From a dream it came, and I began to work….

Exactly how the thought began, I don’t recall. But once I imagined the possibility of attracting dragonflies and damselflies to “my back yard,” not to mention the sure possibilities of birds, mammals, amphibians, reptiles, butterflies, and more, I began to work on the design of an artificial, recirculating stream in my back yard. Below is my first complete drawing that includes some dimensions and features of the envisioned stream. The most unique feature is the hyporheic zone, an area of subsurface water flow to provide cooling, filtration, and additional organism habitat (see cross-section).

My first structural design of the stream, December 31, 2018.
Having worked, studied, and played in streams for decades, imagining how the stream would look was easy and a fun creative process. However, the details I knew little about were the liner, pump, filtration, and putting it all together. But I couldn’t let that stop me; I just needed to do my research and learn. I did the usual internet searches for descriptions of options for different kinds of pumps, filters, etc., and how to put it all together. I asked questions in pond/pump forums. I also talked to local pond and pump people. Turns out my interests were rather unique, so I had to settle on the final configuration on my own. Sizing the pump–in gallons per hour (GPH)–was both a matter of water turnover rate (recommended at 1-3 times per hour for ponds), as well as how much water I wanted to be flowing down my stream channel. My hyporheic zone introduced an unknown subsurface reservoir and flow, so I estimated the hyporheic volume of water to be about 1/3 the substrate volume, and the flow rate to be a small fraction of the surface flow. After consulting a local pond supplier regarding pumps, I ended up with a Periha PB-25000. This a DC-powered, amphibious pump capable of three flow levels and associated minimal power usage (in Watts): 5280 GPH at 140W, 5710 GPH at 150W, 5945 GPH at 160W. The low energy use was an attractive feature as well. In researching liners, I saw mention of BTL liners in Bend, Oregon. They were well-spoken of and located in my home state so I worked with them to get a custom liner with a 20 ft x 20 ft square for the terminal pond attached to a 10 ft x 100 ft piece that would line the stream. I knew from using other materials that I needed to oversize the liner a bit, or undersize the excavation, to account for folds and variations. So, once I knew my liner dimensions, I began excavation. And in the mean time, I continued gathering materials.

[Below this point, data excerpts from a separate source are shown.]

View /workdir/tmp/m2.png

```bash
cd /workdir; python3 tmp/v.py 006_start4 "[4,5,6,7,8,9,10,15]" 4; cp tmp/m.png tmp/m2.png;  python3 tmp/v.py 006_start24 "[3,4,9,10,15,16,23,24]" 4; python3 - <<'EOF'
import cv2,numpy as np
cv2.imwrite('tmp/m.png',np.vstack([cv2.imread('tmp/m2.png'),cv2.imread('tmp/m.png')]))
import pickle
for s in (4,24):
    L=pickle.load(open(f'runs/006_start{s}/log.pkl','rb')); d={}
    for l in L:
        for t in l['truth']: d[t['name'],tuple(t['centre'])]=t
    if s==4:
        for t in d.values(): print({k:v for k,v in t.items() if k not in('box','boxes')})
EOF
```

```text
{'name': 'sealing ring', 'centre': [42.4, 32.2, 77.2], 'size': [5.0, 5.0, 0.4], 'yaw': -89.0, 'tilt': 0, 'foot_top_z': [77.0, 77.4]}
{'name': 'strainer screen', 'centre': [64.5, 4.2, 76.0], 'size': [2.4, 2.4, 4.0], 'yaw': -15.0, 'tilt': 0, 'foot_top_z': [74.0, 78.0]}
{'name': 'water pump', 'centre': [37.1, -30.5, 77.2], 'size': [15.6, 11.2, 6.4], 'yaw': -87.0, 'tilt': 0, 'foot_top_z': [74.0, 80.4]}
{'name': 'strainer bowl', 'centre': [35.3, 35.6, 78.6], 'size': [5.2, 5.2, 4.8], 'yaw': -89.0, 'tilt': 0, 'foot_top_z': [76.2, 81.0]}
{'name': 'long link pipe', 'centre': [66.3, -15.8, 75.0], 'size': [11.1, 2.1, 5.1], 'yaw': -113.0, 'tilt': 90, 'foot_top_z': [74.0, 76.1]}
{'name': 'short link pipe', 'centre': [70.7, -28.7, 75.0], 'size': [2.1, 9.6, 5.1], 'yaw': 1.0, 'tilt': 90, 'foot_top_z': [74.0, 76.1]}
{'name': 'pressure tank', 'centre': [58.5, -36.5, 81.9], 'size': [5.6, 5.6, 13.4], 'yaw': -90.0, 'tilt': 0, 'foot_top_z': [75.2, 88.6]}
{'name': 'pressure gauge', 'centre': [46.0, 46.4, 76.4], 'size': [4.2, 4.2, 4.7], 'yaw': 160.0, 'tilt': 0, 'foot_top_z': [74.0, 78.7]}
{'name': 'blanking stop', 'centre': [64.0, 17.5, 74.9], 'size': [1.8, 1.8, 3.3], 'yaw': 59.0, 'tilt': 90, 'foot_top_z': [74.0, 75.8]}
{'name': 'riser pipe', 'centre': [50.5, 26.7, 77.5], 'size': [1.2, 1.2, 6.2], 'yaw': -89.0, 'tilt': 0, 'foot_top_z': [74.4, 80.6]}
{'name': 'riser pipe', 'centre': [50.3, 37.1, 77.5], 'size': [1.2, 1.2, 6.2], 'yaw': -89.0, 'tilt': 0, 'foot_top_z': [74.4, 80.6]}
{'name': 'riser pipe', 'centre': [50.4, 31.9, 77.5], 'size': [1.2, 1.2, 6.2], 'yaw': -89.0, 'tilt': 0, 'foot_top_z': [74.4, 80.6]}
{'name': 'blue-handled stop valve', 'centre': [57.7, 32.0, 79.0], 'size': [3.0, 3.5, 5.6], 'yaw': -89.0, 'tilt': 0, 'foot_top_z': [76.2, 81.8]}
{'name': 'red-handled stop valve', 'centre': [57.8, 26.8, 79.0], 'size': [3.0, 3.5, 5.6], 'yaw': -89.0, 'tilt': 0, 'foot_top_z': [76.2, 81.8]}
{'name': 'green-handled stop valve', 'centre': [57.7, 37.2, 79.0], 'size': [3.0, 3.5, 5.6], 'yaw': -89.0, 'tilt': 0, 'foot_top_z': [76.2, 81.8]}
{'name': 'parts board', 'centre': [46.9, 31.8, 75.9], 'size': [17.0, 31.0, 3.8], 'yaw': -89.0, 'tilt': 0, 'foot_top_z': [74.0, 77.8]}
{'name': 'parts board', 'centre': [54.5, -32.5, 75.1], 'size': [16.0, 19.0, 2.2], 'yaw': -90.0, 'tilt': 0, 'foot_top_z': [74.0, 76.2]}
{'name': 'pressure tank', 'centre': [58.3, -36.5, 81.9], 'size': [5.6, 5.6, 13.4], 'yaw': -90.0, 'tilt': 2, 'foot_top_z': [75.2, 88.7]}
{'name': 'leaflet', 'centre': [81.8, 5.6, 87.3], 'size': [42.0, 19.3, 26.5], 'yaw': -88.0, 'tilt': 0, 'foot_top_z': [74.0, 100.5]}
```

Without a doubt the most difficult part of the design, excavation, and construction for me was the terminal pond area. The long stream section was pretty straightforward, it just went from the upper end to the lower end, dropping about 2.5 ft elevation over 100 ft distance and I was confident I could just move some material around if the water level ended up too high at one spot. But within the terminal pond area I needed to coordinate the interplay of a filter box, a pump box, a float for automatic filling, and an overflow outlet, all of which needed to be at a specific level with tolerances of less than an inch. In addition, the pond liner perimeter needed to be higher than the expected pond level to accommodate the expected pond level as well as extreme rain events. With a lot at stake I took one baby step at a time to be sure I was on the right path and that everything would work together in the end.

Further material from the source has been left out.